Réminiscences sereines, ces textes évoquent des lieux aimés et longtemps habités par le poète, avant qu’il ne séjourne à Shanghai, puis à Nankin et à Canton, avant son exil final à Hong Kong. Ces poèmes révèlent une très vive sensibilité et une prodigieuse mémoire visuelle.
L’abondante annotation qui accompagne les poèmes permet au lecteur de se familiariser avec la topographie des rives du lac ainsi qu’avec son histoire millénaire.
Postface aux «Cent poèmes en souvenir du Lac de l’Ouest» de Xu Wenjing
Dans sa jeunesse Mr Xu a longtemps vécu au bord du lac de l’Ouest. Imprégnés du souffle de l’endroit, ses poèmes et ses peintures, sont d’une grande élévation. Malheureusement, ses yeux l’empêchent désormais de peindre. Seuls un texte en prose ou sa poésie lui permettent encore d’exprimer ce qu’il porte en lui. Dans ses poèmes, l’émotion est continue, elle s’élève et circule par delà les mots.

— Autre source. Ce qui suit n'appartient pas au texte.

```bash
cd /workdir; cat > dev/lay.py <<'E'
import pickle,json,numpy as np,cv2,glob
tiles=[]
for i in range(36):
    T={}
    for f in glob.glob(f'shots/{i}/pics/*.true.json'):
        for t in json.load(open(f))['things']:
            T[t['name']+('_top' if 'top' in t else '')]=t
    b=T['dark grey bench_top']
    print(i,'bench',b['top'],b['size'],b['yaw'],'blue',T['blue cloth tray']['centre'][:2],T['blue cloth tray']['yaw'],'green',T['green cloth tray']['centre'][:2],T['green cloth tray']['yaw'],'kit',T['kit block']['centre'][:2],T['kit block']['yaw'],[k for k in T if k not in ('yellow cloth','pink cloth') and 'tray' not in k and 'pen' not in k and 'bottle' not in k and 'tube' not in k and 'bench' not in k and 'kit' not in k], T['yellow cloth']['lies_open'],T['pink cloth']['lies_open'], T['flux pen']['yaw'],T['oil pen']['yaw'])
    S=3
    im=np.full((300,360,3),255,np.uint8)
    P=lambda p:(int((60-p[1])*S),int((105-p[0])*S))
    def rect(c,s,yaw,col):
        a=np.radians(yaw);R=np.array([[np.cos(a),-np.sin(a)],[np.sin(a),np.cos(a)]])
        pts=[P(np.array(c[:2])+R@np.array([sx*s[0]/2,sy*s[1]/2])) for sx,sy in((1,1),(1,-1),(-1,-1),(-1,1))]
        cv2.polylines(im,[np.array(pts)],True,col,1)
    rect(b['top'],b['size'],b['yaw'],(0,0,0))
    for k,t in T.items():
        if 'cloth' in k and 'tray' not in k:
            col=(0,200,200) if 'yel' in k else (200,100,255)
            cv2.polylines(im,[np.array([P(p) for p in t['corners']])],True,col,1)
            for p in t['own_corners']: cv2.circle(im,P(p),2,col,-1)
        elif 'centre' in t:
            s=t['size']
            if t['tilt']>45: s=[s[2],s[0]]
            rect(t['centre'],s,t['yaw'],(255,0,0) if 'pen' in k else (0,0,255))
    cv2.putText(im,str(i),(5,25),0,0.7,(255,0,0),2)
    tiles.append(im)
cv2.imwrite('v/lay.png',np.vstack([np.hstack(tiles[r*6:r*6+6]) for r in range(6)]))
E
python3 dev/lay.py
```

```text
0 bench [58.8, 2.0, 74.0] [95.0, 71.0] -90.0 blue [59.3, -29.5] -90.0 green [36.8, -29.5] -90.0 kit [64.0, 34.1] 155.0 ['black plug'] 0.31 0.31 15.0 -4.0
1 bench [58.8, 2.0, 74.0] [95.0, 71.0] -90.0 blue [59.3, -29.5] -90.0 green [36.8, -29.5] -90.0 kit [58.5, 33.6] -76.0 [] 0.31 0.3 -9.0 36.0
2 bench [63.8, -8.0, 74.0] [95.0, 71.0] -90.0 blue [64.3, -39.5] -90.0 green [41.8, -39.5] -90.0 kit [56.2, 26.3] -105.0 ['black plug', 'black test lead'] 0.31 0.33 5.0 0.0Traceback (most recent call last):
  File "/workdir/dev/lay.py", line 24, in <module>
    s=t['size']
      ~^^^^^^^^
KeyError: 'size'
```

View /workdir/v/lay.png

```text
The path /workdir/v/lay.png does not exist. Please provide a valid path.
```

Encore enfant, j’ai, moi aussi, visité Hangzhou, mais j’étais toujours accompagnée et n’ai pas vraiment pu jouir du paysage. De plus, ces souvenirs anciens se sont un peu estompés. En lisant ce recueil de poèmes, les endroits vus naguère ressurgissent en moi un à un, comme sortant d’une peinture. Je m’y promène, je m’y attarde et fais le plein de l’émotion qu’ils véhiculent. «Nos excursions d’antan, on peut les retrouver, mais pas le coeur de nos jeunes années».
Il est souvent dit que dans les poèmes de Wang Wei il y a de la peinture et dans sa peinture, de la poésie. Pour moi, cela vaut aussi pour les oeuvres de Mr Xu.
Ses amis, qui apprécient sa poésie, voudraient la voir un jour publiée, aussi m’ont-ils chargé de collationner ses poèmes. Je les ai également calligraphiés.